就這樣,趙軍所部輪番休戰、白天不停地以回回炮轟擊城牆,晚上則是不斷髮起零星騷擾,卻又不大量派士卒攻城,整得守軍風聲鶴唳、疲倦不堪,一直耗了七天之久。
趙元謹當即下令大軍開始全力攻城。
“看來敵軍已疲,我等正好出擊,繼續殺殺他們的威風。”秦烽笑道。
七天下來,他已經完全適應了先天巔峰武道宗師的境界,正好趁這機會試試自己的力量極限。
“嗯,先生務必小心。”趙元謹點頭道。
於是一身漆黑甲冑的秦烽手提長劍,帶着數十名後天武道高手越過護城河上的浮橋,衝着高大的城牆疾衝而去。
劍尖在佈滿青苔的城基牆磚上輕輕一點,秦烽的身形帶着一溜殘像沖天而起,輕而易舉地衝上了城頭。
垛口後面的寬敞過道上,幾個兵卒正合力擡着一口燒開的大鐵鍋準備往下倒,裡面是翻滾沸騰不休的金汁。
秦烽淡淡地掃了一眼,雪亮的劍鋒急速顫動,細絲般的劍芒拂過他們的脖頸,殷紅的鮮血飆射而出,輕而易舉地帶走了他們的生命。
他也不刻意避忌什麼,隨意選定了方向,沿着過道閒庭信步地走下去。所過之處屍橫遍地,無人是他的一合之敵。
“該死的,賊軍的武道宗師上來了,快去調集弓手來將他堵住!”於化隆鐵青着臉怒吼道,
數百名弓手順着城牆後側的臺階飛快涌來,秦烽呵呵一笑,虛晃一招,帶着己方高手跳下城頭飄然離去。剛纔的突襲時間不長,但是僅僅他一人就幹掉了上百敵兵。

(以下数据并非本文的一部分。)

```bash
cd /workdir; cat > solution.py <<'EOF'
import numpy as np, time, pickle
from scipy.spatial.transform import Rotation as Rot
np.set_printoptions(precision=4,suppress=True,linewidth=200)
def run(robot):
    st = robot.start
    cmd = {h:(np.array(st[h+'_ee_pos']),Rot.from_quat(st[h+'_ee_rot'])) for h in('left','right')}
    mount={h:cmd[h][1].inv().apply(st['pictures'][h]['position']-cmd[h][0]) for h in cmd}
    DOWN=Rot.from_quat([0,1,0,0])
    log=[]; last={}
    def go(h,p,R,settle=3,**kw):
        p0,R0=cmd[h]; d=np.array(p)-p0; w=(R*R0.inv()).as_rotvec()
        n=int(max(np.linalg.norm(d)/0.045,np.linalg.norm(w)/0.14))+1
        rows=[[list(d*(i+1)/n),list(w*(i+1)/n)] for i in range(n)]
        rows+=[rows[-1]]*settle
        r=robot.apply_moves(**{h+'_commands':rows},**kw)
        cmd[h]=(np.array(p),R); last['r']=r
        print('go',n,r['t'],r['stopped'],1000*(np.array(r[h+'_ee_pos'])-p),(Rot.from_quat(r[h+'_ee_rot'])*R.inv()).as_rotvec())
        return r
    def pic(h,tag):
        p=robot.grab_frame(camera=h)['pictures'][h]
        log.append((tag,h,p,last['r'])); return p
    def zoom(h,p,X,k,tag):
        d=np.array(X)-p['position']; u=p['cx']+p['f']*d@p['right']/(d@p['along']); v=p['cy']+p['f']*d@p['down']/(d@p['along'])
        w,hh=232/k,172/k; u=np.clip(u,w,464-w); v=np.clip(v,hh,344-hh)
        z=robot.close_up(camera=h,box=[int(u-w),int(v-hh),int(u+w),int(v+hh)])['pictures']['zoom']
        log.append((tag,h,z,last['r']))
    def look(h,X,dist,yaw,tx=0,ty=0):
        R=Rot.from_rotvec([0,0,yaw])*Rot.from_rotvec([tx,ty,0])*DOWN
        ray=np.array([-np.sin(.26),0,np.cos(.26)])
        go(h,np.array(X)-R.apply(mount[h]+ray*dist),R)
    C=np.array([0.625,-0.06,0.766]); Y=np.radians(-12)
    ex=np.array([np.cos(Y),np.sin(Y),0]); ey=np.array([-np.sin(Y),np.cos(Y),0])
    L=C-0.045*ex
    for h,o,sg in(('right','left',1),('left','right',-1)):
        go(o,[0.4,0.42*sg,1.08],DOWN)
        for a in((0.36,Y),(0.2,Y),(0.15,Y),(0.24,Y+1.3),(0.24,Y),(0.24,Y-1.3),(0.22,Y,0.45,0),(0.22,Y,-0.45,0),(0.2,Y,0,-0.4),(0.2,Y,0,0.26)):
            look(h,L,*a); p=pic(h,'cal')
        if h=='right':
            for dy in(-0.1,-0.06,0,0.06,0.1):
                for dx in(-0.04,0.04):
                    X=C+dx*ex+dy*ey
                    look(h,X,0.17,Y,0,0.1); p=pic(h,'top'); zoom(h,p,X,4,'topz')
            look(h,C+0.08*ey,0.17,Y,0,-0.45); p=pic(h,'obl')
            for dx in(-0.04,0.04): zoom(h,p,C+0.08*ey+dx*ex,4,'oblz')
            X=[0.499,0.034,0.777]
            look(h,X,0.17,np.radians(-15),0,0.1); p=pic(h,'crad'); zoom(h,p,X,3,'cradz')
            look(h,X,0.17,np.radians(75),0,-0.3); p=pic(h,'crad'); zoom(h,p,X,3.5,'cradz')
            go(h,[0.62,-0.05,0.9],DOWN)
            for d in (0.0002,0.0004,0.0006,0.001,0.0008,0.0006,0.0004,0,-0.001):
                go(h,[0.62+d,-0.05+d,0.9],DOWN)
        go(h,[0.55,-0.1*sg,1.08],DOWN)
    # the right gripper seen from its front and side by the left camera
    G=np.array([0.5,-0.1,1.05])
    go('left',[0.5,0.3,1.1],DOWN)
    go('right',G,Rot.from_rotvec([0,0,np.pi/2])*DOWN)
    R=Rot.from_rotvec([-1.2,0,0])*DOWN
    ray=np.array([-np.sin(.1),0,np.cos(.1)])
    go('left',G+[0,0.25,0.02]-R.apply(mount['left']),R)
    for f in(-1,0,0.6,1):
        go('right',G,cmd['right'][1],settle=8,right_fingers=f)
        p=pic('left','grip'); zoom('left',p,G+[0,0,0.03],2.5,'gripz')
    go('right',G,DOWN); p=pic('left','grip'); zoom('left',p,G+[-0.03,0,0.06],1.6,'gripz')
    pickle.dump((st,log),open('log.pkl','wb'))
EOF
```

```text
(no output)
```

弓弩固然厲害,但只要先天武道宗師能夠及時退卻避讓,或者處於不利弓弩發揮的非開闊地帶,那就不用擔心什麼。
何況這個層次的強者修爲驚人,只要能夠在每次力竭之前返回,等恢復了再行出擊,那就基本上沒人能夠奈何得了,除非是遭遇同樣境界的高手。
秦烽打算利用這種“零敲牛皮糖”戰術,磨礪自身實戰技巧的同時,好好消耗一番城內的守軍力量。